|Title||Fumarase deficiency is an autosomal recessive encephalopathy affecting both the mitochondrial and the cytosolic enzymes.|
|Publication Type||Journal Article|
|Year of Publication||1990|
|Authors||Gellera, C, Uziel, G, Rimoldi, M, Zeviani, M, Laverda, A, Carrara, F, DiDonato, S|
|Issue||3 Pt 1|
|Date Published||1990 Mar|
|Keywords||Acids, Blotting, Western, Brain Diseases, Metabolic, Carnitine, Chromatography, Gas, Chromosome Aberrations, Chromosome Disorders, Cytosol, Fumarate Hydratase, Genes, Recessive, Humans, Infant, Isoenzymes, Male, Mitochondria|
A 7-month-old boy died in a demented state after a clinical history characterized by generalized seizures, psychomotor deterioration, and fumaric aciduria.
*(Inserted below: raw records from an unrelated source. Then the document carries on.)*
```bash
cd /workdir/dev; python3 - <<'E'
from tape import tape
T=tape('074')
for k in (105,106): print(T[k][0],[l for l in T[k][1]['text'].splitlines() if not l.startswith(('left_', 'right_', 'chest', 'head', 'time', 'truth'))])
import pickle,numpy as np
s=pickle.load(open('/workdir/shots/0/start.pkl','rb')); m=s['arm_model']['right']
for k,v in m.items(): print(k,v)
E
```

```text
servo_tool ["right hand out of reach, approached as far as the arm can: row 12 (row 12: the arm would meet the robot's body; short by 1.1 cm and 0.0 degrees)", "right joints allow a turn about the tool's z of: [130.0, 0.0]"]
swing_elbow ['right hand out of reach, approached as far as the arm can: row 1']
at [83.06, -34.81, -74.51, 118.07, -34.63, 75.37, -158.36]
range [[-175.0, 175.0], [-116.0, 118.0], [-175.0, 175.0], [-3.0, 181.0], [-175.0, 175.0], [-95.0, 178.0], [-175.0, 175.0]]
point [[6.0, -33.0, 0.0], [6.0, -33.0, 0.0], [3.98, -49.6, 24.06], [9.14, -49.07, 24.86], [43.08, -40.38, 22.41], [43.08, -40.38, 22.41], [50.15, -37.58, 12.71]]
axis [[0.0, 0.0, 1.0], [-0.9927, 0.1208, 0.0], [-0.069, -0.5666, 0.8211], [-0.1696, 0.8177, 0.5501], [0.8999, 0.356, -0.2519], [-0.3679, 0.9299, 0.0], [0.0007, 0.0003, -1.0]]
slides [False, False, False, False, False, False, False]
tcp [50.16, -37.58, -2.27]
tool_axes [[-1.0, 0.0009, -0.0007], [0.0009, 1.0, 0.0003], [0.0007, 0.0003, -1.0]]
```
We found a marked deficiency of both mitochondrial and cytosolic fumarases in skeletal muscle, brain, cerebellum, heart, kidney, liver, and cultured fibroblasts. Fumarase activities were 30 to 50% compared with controls in both mitochondria and cytosol from cultured fibroblasts of the parents. Antifumarase cross-reacting material was present in negligible amounts in the patient's tissues. Our data indicate that this disease is an autosomal recessive encephalopathy, due to a single mutation affecting the gene encoding both forms of the enzyme.